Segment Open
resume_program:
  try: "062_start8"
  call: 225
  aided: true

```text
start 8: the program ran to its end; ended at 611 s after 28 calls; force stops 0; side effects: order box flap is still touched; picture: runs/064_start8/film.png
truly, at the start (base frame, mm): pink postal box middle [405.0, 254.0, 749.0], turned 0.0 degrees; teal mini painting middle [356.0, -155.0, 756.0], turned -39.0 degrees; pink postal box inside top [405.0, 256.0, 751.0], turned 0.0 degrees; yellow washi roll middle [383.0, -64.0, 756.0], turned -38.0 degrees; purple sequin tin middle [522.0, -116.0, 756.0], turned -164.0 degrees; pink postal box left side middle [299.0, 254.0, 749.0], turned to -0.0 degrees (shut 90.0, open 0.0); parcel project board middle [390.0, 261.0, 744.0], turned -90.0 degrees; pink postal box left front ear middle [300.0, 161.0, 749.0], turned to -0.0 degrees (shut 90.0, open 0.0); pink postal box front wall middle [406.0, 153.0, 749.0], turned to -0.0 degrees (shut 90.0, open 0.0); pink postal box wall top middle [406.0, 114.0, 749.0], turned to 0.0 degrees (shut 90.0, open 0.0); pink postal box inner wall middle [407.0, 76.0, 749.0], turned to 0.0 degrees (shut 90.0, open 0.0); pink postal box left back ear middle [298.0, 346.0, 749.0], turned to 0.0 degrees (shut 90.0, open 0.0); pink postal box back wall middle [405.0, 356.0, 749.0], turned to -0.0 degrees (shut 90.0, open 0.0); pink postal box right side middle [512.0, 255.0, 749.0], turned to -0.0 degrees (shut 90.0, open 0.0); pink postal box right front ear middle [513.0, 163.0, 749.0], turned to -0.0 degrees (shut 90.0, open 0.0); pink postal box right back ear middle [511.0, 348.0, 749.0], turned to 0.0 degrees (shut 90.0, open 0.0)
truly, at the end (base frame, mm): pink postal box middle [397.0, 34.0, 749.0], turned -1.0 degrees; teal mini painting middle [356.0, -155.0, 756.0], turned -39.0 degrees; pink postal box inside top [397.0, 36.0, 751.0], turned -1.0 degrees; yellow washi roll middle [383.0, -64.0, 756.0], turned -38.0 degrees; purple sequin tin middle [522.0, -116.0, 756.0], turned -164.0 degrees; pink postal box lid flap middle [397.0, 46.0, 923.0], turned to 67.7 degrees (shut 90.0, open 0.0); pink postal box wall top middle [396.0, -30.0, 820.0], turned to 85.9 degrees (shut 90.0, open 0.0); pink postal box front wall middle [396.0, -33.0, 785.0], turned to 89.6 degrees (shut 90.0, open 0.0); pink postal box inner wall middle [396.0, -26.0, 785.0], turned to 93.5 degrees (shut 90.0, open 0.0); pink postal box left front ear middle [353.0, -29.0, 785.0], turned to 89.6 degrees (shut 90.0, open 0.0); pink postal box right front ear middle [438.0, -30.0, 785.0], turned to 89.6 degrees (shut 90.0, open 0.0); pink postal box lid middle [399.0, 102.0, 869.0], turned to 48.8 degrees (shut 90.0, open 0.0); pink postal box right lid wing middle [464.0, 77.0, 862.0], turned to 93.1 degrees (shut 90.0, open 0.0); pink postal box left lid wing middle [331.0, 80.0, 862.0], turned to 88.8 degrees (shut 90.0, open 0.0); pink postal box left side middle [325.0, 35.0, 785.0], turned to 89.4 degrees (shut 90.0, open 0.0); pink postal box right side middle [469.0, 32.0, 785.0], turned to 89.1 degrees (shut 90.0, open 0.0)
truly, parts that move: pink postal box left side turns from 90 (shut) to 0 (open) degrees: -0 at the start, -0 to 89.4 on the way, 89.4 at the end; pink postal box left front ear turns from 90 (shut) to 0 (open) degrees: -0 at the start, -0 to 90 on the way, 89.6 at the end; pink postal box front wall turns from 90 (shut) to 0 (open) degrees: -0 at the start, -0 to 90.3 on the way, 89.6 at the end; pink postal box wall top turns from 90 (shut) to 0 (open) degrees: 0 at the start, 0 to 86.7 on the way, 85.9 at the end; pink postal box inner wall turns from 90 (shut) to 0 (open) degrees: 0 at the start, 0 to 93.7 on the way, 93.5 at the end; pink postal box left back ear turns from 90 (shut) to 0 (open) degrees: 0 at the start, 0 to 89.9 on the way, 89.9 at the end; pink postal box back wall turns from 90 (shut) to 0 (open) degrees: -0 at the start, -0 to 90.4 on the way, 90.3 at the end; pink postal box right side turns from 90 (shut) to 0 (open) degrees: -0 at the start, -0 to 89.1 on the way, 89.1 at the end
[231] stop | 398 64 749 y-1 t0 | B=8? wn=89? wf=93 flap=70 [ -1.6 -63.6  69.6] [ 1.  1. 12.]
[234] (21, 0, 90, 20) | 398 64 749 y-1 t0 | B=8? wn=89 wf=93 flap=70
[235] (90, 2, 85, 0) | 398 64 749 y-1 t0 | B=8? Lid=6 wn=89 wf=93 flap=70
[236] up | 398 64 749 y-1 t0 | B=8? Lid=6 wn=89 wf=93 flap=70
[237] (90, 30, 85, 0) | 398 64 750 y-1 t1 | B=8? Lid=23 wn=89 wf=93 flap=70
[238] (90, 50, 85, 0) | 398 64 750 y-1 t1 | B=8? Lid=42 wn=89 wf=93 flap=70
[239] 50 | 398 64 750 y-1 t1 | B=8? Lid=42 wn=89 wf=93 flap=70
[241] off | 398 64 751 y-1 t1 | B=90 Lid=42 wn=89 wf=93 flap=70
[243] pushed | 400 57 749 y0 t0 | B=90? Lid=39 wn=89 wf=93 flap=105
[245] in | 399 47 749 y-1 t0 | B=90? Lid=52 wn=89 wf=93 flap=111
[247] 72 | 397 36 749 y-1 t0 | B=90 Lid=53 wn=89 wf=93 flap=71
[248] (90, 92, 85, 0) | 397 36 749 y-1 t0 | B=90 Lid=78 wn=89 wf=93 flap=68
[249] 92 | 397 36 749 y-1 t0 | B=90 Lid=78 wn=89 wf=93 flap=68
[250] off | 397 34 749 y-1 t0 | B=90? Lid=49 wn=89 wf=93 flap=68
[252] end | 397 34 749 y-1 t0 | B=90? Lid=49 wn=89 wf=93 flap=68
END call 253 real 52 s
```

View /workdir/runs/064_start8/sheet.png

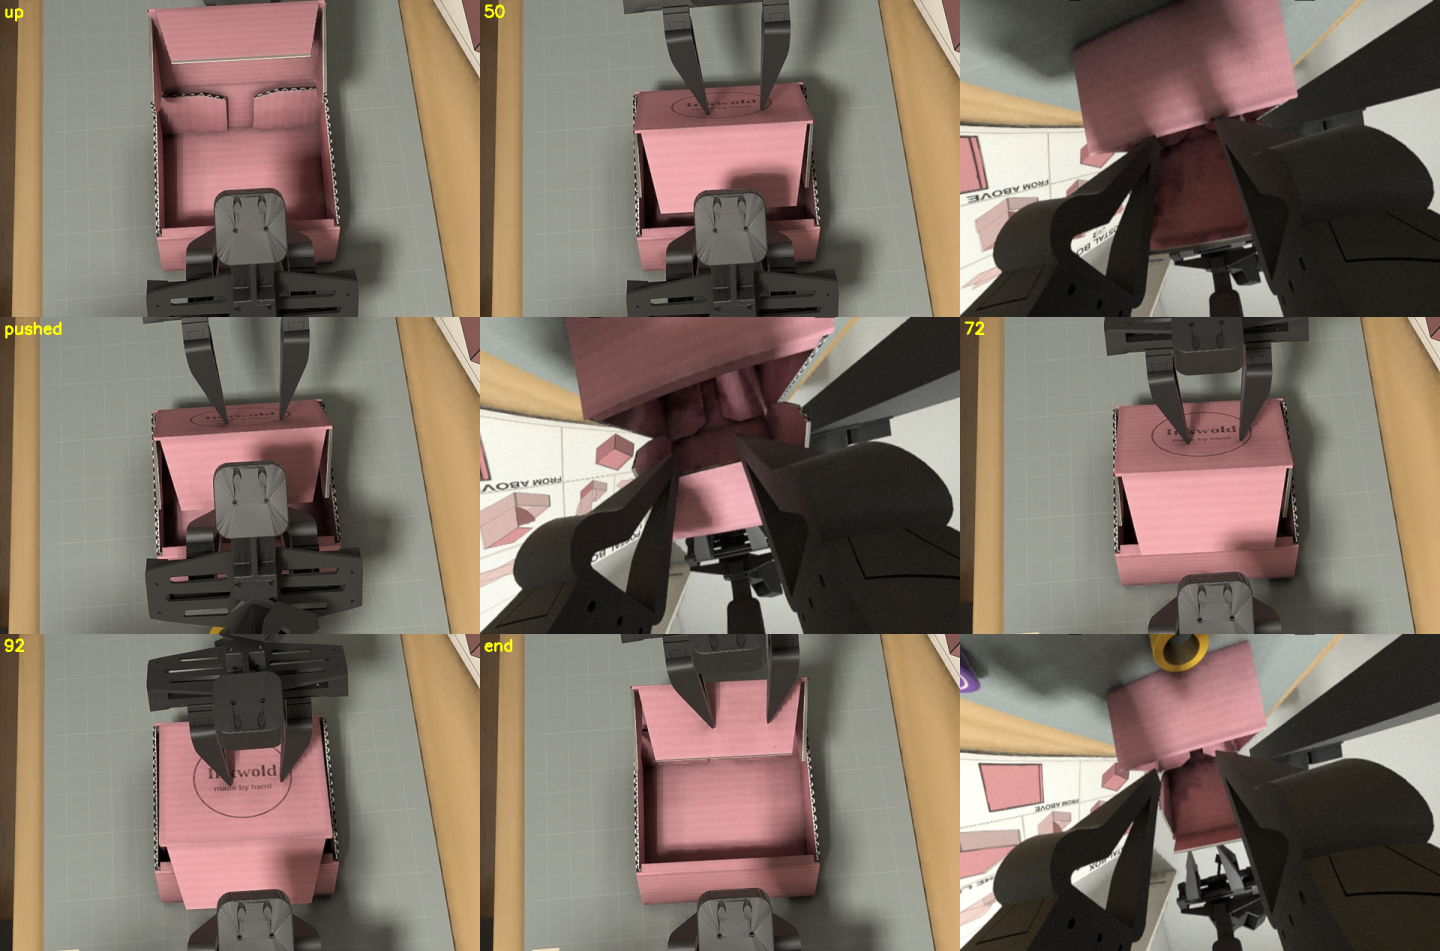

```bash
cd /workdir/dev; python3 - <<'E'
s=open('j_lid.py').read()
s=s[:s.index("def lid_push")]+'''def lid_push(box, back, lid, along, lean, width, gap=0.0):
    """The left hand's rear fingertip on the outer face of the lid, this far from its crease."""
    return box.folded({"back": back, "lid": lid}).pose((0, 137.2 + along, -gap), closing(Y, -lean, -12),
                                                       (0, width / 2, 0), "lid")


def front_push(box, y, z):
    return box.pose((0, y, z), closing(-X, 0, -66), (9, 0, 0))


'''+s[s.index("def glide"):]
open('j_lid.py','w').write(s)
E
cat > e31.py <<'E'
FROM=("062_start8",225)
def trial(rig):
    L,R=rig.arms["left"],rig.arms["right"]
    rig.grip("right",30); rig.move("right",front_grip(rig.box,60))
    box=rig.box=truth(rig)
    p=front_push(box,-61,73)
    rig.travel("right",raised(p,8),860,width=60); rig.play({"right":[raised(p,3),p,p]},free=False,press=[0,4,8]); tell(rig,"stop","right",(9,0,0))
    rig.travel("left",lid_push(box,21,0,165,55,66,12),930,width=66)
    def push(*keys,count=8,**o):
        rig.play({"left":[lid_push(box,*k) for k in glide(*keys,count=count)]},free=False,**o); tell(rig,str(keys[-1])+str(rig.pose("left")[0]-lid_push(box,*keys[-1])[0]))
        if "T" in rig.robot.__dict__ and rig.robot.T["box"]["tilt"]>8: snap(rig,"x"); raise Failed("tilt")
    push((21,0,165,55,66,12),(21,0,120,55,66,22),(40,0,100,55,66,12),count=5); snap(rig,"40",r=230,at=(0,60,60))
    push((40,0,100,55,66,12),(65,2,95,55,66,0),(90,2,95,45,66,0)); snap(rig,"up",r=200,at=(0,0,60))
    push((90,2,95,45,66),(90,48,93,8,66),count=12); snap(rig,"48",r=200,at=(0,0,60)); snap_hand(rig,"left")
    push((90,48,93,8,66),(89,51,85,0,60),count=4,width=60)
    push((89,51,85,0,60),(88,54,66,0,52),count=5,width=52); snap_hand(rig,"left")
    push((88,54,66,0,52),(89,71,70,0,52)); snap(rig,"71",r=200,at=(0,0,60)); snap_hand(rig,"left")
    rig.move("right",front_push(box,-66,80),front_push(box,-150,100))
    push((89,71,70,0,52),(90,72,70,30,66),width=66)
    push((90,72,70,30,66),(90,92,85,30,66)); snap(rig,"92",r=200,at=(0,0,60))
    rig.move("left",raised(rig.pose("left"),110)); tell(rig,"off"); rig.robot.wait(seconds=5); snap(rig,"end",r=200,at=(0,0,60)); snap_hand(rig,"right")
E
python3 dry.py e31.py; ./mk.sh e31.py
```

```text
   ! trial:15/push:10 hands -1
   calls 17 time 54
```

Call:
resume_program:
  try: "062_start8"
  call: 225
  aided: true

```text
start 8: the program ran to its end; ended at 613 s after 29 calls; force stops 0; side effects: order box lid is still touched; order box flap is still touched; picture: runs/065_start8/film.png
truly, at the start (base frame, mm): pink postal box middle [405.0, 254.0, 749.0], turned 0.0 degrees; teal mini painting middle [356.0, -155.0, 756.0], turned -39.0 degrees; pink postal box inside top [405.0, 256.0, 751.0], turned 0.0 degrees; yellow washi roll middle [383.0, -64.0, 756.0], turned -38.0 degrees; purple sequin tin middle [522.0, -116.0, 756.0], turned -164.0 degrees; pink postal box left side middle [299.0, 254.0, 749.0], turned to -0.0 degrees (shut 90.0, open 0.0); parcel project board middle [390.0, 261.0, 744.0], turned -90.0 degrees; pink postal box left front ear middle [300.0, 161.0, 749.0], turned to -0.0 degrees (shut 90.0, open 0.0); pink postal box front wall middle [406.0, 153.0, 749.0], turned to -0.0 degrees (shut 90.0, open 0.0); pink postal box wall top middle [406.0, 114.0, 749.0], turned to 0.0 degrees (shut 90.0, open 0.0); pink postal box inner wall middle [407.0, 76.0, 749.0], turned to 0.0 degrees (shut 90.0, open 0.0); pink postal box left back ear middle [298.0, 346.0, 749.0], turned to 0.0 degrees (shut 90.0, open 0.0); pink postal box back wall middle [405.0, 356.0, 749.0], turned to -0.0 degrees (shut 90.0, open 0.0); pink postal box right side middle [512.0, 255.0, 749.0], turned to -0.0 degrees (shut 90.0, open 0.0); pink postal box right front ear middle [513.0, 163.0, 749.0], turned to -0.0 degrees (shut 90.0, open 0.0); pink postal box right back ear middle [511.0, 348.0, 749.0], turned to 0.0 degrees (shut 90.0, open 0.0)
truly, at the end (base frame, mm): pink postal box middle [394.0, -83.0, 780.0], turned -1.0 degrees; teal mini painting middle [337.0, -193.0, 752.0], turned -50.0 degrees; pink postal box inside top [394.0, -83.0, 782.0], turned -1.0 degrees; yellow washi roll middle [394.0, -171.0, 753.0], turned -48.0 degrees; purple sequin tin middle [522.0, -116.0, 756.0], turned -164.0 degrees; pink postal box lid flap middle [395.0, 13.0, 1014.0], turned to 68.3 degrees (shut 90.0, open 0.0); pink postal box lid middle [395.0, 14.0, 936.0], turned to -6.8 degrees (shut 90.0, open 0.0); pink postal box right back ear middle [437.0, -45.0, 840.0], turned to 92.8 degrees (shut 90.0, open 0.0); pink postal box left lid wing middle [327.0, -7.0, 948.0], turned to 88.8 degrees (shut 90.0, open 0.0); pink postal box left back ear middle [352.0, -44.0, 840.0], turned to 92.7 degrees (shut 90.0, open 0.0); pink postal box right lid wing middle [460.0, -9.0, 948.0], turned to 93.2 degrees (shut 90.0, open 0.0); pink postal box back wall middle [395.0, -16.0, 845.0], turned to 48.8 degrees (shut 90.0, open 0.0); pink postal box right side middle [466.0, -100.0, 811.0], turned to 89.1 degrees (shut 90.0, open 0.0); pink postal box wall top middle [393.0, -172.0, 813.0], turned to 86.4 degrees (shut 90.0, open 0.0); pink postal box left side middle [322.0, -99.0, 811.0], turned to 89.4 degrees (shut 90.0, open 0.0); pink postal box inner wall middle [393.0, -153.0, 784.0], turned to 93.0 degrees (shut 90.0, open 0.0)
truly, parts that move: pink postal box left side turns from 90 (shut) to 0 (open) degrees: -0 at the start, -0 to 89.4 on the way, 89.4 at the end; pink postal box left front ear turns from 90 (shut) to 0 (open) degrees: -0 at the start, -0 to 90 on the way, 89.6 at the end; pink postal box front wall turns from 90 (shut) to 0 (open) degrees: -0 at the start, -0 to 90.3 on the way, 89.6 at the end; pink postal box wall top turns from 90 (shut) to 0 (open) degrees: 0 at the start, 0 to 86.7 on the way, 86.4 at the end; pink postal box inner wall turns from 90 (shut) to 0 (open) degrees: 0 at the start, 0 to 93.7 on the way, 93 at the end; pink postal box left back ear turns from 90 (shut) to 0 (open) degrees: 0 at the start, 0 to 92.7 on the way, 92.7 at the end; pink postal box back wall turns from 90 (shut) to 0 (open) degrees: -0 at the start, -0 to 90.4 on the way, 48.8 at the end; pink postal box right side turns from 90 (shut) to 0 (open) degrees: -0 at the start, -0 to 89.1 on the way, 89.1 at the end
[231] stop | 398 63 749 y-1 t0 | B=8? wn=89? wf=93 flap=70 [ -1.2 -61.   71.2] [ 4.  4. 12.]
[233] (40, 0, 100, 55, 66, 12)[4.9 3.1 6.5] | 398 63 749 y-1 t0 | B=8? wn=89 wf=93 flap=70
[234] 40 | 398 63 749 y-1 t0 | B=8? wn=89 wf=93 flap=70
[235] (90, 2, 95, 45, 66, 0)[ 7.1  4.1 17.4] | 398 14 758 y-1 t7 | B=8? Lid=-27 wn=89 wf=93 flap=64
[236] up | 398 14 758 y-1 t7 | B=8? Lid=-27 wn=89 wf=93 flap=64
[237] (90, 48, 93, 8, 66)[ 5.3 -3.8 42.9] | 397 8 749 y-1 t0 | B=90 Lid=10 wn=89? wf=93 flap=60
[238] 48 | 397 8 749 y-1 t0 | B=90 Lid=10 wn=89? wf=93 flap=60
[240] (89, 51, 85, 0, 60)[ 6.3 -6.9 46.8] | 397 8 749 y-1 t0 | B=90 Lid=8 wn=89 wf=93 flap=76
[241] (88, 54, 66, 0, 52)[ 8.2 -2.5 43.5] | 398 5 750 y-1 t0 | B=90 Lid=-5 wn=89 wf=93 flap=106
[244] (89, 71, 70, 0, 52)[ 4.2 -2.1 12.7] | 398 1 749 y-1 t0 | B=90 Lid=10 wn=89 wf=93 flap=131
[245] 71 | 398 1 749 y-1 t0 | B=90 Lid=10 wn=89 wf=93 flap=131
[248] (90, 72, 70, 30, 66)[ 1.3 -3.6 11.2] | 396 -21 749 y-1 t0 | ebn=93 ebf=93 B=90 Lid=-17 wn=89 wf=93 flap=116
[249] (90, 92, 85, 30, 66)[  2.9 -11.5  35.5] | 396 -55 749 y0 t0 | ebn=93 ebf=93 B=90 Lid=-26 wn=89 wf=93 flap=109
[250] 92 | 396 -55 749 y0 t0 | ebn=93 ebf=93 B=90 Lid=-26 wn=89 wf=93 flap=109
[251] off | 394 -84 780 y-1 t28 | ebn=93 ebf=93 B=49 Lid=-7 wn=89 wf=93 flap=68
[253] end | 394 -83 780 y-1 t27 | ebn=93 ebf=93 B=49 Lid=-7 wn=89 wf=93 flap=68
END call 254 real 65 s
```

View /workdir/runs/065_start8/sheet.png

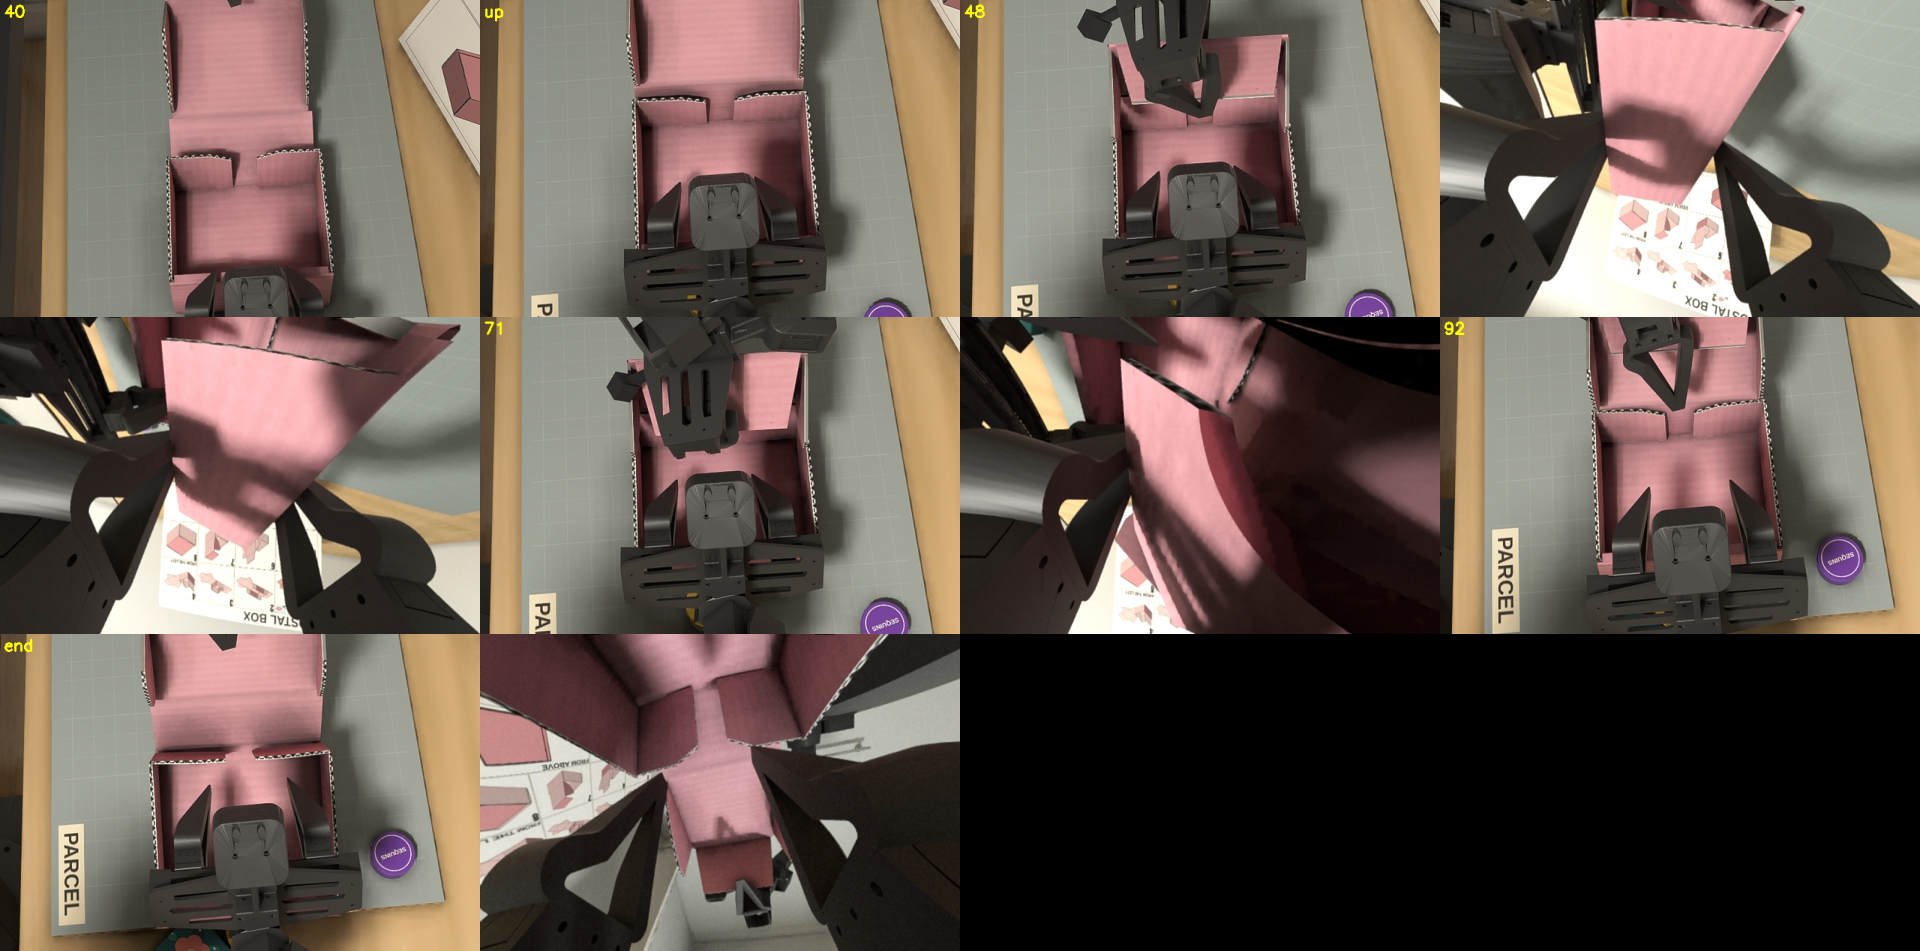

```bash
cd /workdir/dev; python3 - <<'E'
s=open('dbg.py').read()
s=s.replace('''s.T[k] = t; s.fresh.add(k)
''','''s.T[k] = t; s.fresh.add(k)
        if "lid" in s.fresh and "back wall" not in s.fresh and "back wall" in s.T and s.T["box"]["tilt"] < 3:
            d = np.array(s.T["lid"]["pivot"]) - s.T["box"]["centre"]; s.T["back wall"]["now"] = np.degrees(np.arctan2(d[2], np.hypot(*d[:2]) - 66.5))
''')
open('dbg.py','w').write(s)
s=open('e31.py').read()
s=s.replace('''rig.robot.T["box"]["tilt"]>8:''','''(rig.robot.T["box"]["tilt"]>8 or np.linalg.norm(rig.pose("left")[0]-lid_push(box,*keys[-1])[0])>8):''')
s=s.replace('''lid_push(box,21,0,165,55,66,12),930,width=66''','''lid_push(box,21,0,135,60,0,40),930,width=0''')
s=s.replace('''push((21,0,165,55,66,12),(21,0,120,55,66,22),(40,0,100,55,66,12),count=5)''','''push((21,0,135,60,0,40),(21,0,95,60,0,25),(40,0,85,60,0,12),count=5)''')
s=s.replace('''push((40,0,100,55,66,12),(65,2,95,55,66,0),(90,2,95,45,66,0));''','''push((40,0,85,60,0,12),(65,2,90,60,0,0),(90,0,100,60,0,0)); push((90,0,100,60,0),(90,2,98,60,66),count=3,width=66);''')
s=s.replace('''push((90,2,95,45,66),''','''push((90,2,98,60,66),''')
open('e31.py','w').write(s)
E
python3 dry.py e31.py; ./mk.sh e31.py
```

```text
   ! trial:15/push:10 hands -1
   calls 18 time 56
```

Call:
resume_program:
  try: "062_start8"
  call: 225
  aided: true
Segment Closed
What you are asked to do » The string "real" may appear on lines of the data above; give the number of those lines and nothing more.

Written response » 2